George Carlin once famously quipped, “It’s a big club, and you ain’t in it.” It seems some in Donald Trump’s orbit took that as inspiration. According to Politico, Donald Trump Jr., financier Omeed Malik, and a crew of wealthy Trump-world figures have launched an ultra-exclusive, invite-only social club in Washington, D.C. Known as The Executive Branch, the club quietly debuted with a lavish event following the White House Correspondents’ Dinner. Membership? A cool $500,000—pocket change, apparently, for those seeking elite access to power. The goal: to become “the most high-end private club Washington has ever seen,” where exclusivity is measured in dollars, not integrity.

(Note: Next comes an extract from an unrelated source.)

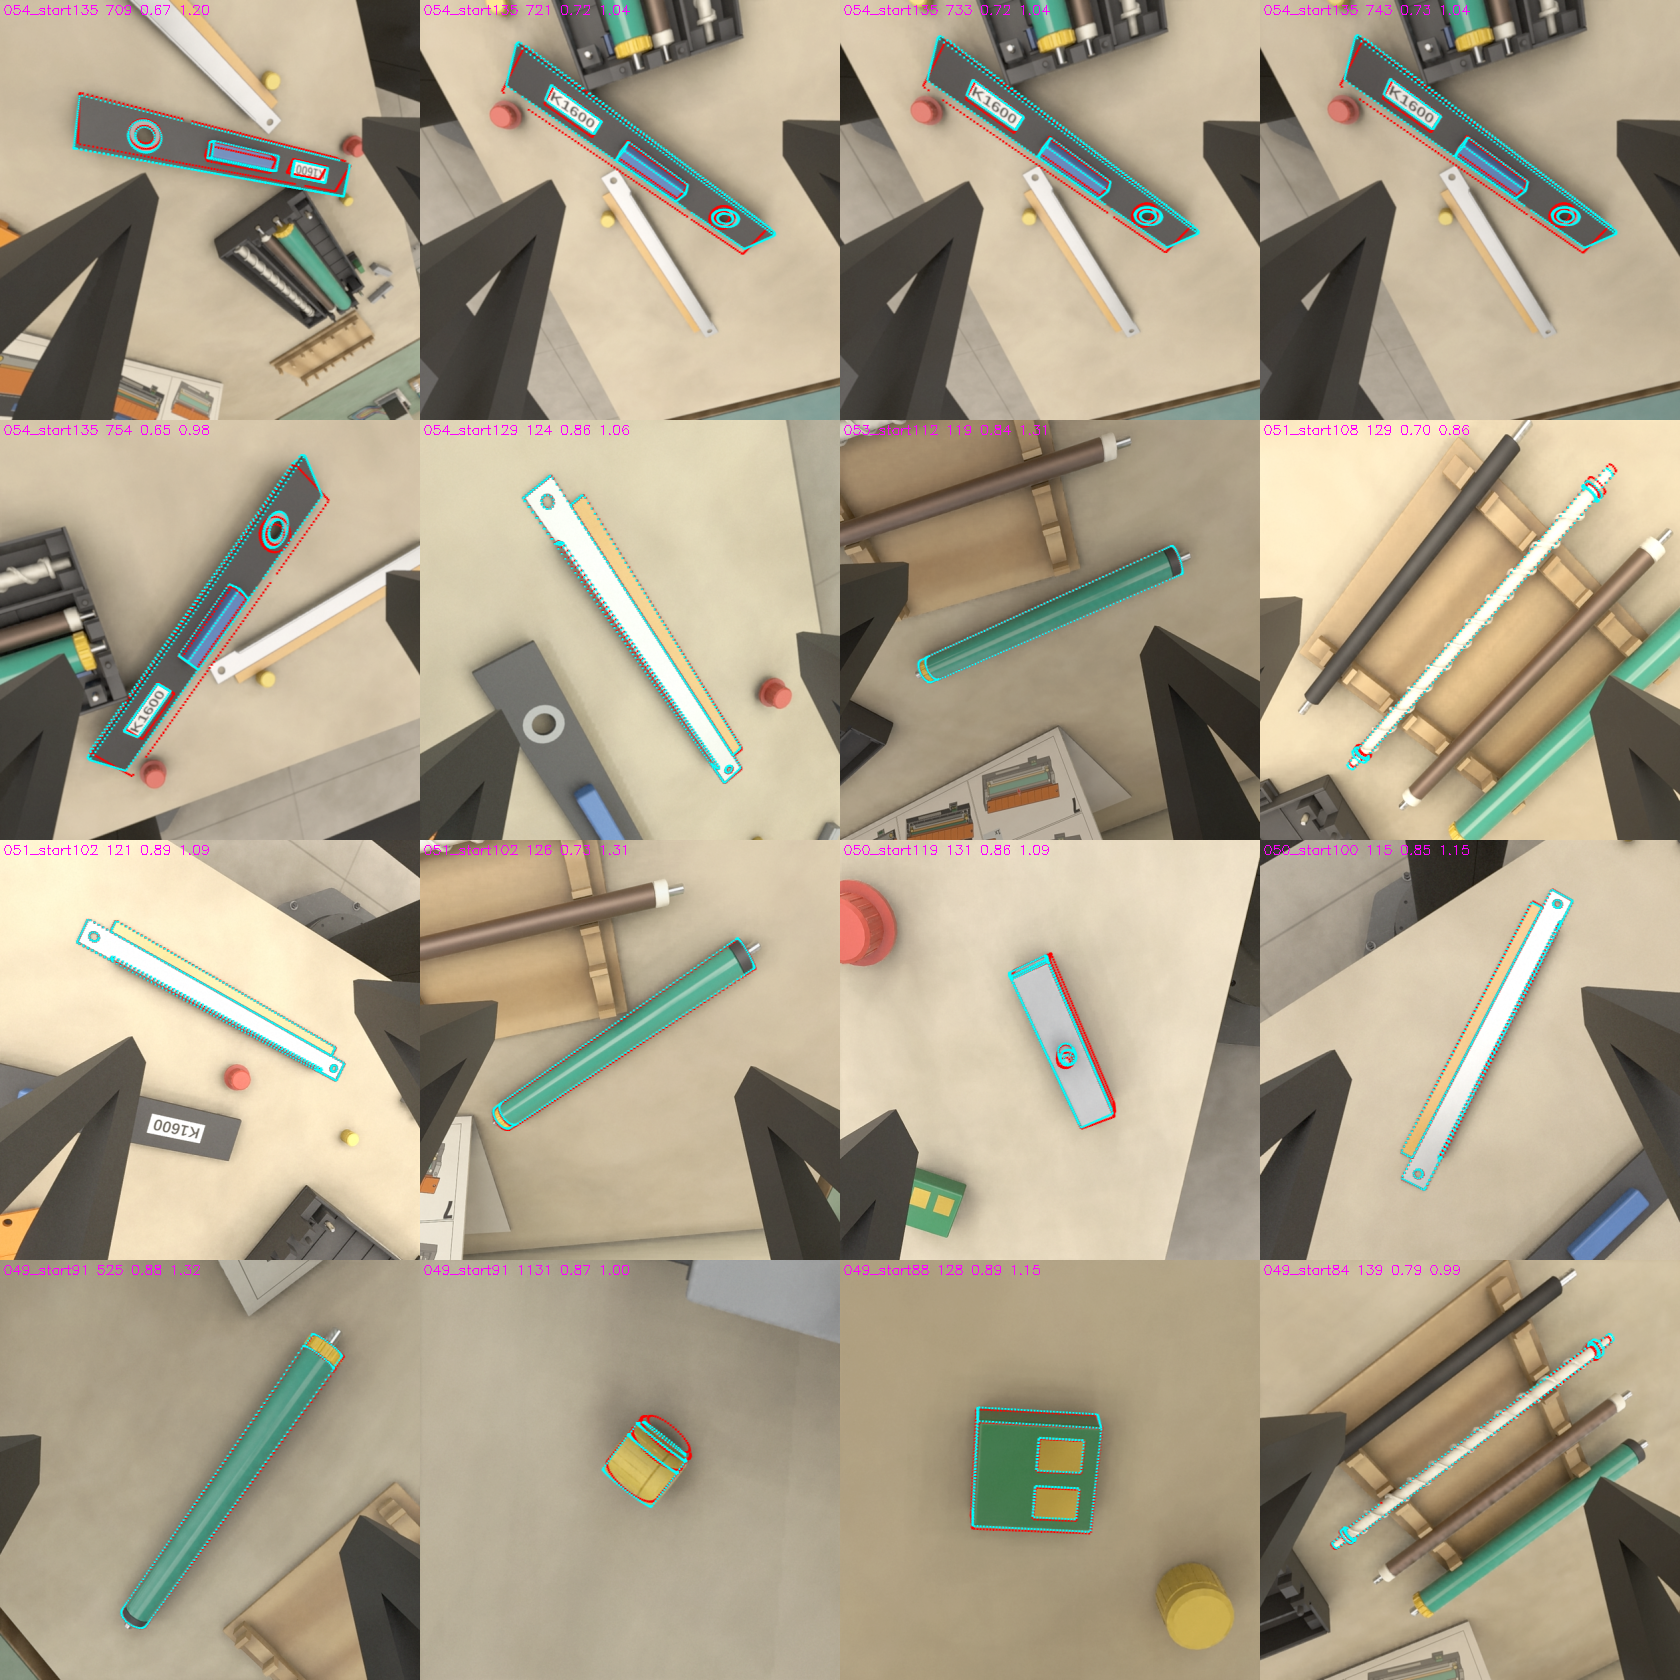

Politico reports the club is aimed squarely at deep-pocketed business leaders and tech elites eager to cozy up to Trump insiders and administration officials. And with Trump Jr. at the helm—someone who’s found influence by inheritance rather than merit—it makes sense they’re charging top dollar for proximity. Alongside Trump Jr. and Malik (whose VC firm 1789 Capital backs “anti-woke” ventures), the club’s founders also include Zach and Alex Witkoff, heirs to billionaire developer and Trump ally Steve Witkoff, and partial architects of the Trump-linked crypto outfit, World Liberty Financial.
Among the club’s founding members: David Sacks, Trump’s go-to on crypto and tech and co-host of the All-In podcast; SPAC enthusiast Chamath Palihapitiya; and the Winklevoss twins. In other words, it’s a who’s-who of Silicon Valley’s most self-interested figures—a veritable nightmare blunt rotation of influence-seekers.
Palihapitiya, in particular, exemplifies the type of personality drawn to such a place. He once lamented that under Democratic leadership, he “couldn’t get a f—ing phone call returned from the White House,” despite his financial contributions. That all changed with Trump: a $300,000 donation and a co-hosted Silicon Valley fundraiser later, and his calls started going through.
Now, with The Executive Branch, that kind of transactional relationship gets an official venue. Drop half a million, and you too can rub elbows with administration players and fellow mega-donors—exactly how the ultra-wealthy believe democracy should work. So congrats to Chamath and the rest: welcome to the club.